Additionally, PG&E is asking regulators for permission to dip into its hydroelectric decommissioning fund, a pool of ratepayer money the utility sets aside specifically for retiring hydroelectric projects, to help cover the $532 million price tag. The idea, as Walther put it, is “so that the customers who had the benefit of the generation and the hydro facility at the time are also the same customers that are, in the long term, paying for a potential future decommissioning.”
When SFGATE asked to see the financial analysis that led PG&E to conclude it was cheaper to tear down the Potter Valley Project than continue its operation, Walther said, “That level of economic analysis is not something that we put out in the public.”

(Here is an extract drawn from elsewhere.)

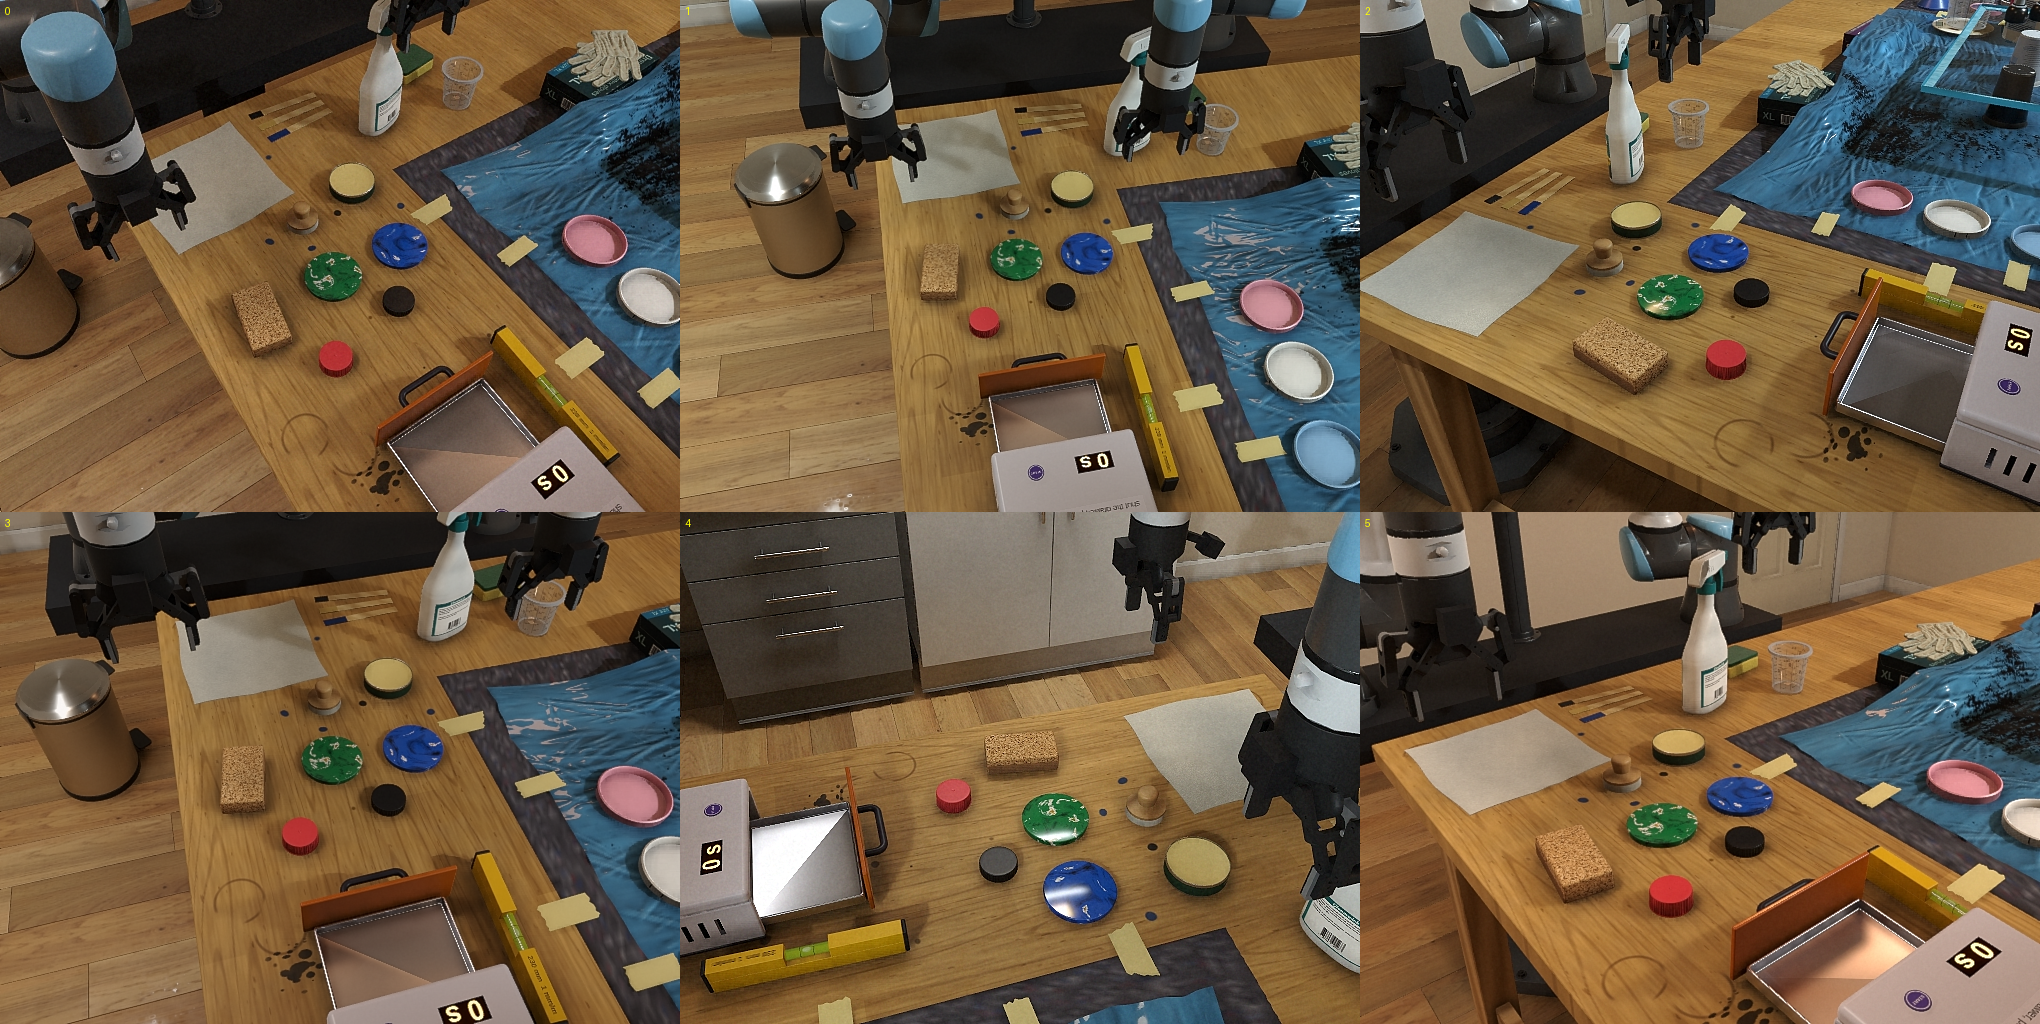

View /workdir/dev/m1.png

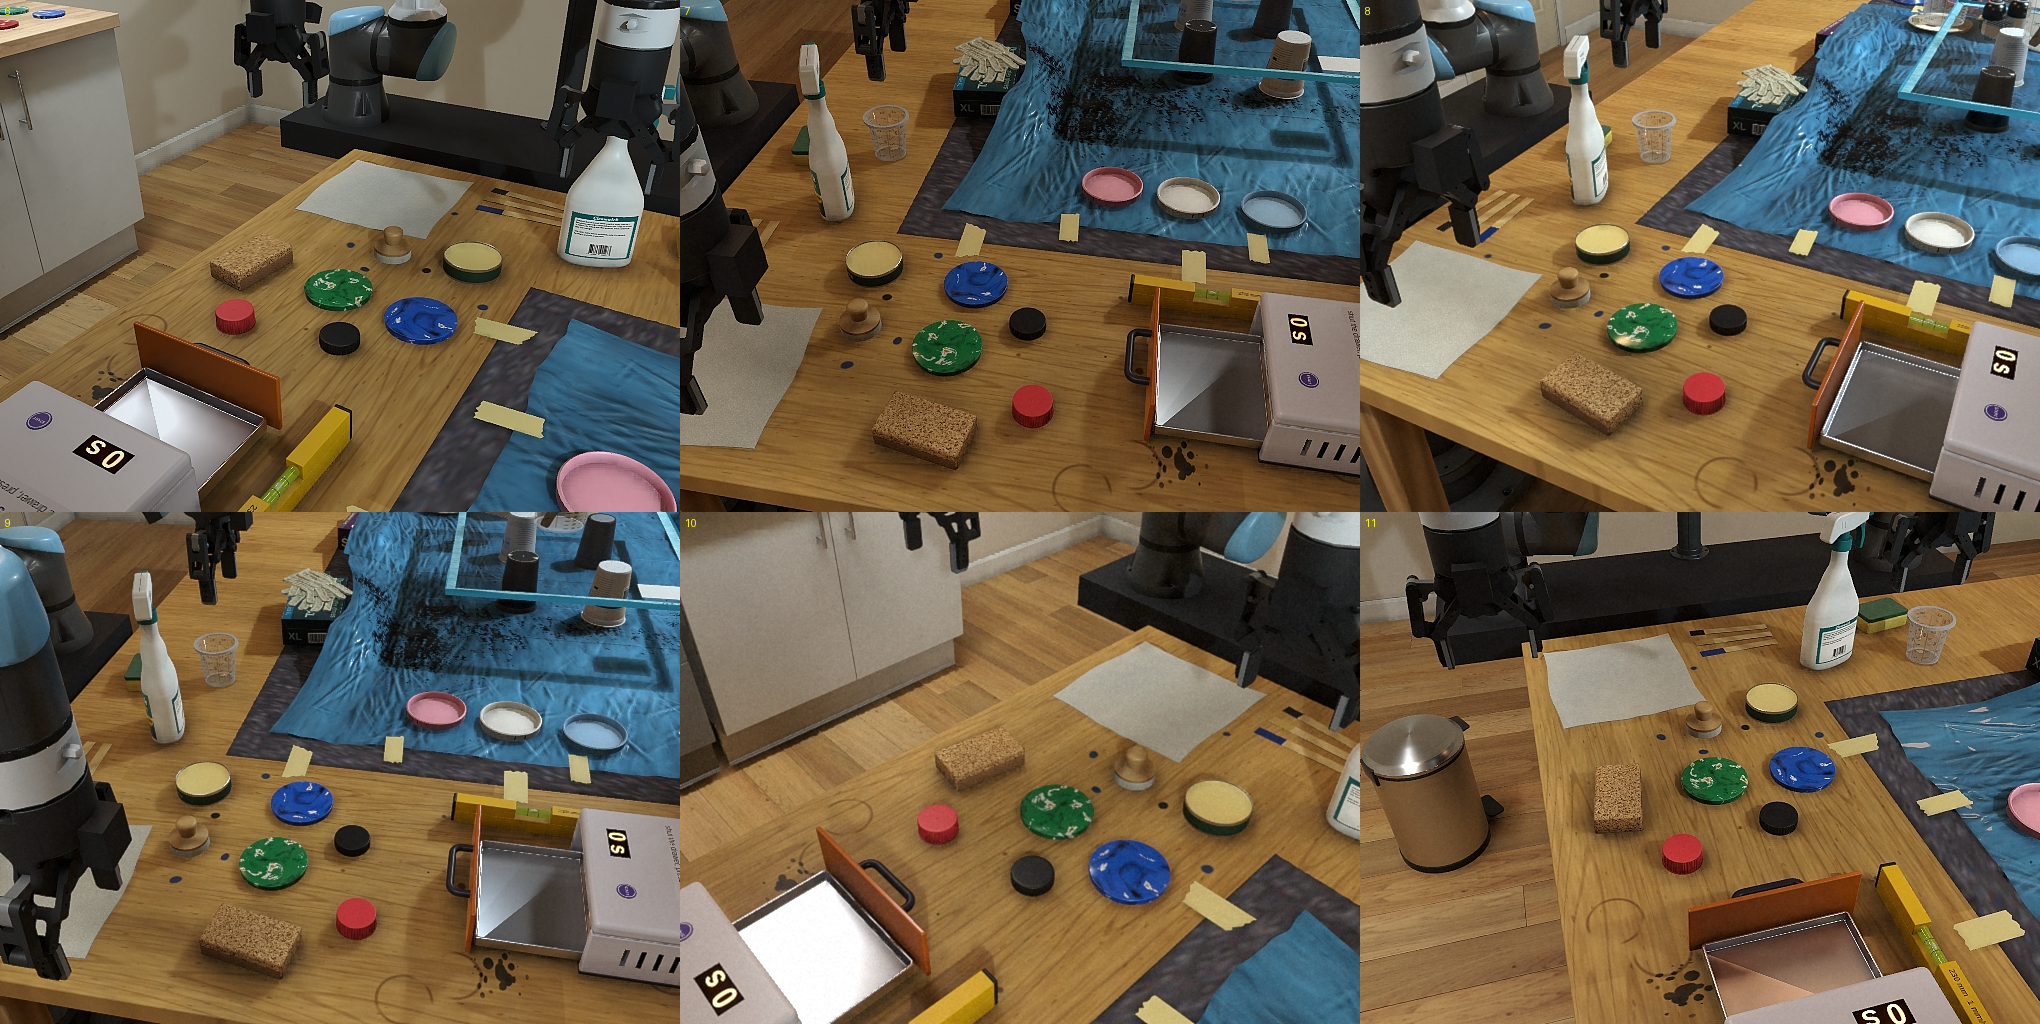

Despite public outcry, Walther said PG&E didn’t simply walk away from the Potter Valley Project. After announcing in 2019 that it would not pursue a new license for the facility with the Federal Energy Regulatory Commission, PG&E tried to sell it.
“We tried to divest it on the open market,” Walther said. “Nobody stepped forward.”
With no buyer, the commission ordered PG&E to develop a formal surrender plan, a draft of which was released Jan. 31, 2025. The final plan is expected to be submitted this July.
PG&E admits tearing down the Potter Valley Project could rattle the Russian River watershed. In its draft plan, the utility warns of “unavoidable adverse impacts” to water reliability, farming and recreation once diversions stop flowing into the east branch.
Dave Canny, PG&E’s North Coast vice president, told SFGATE the company is working with the Eel-Russian Project Authority to soften the blow of decommissioning. That includes repurposing parts of the existing system and taking a gradual approach to dismantling. “We want to do right by the people delivering water downstream,” he said, emphasizing PG&E’s careful coordination with local agencies.
Regardless of PG&E’s slow march toward dismantlement, Cinquini believes the battle isn’t over. The utility may have filed its surrender, but she sees room for resistance and a better future. “With political will,” she said, “the question of ownership could be figured out.”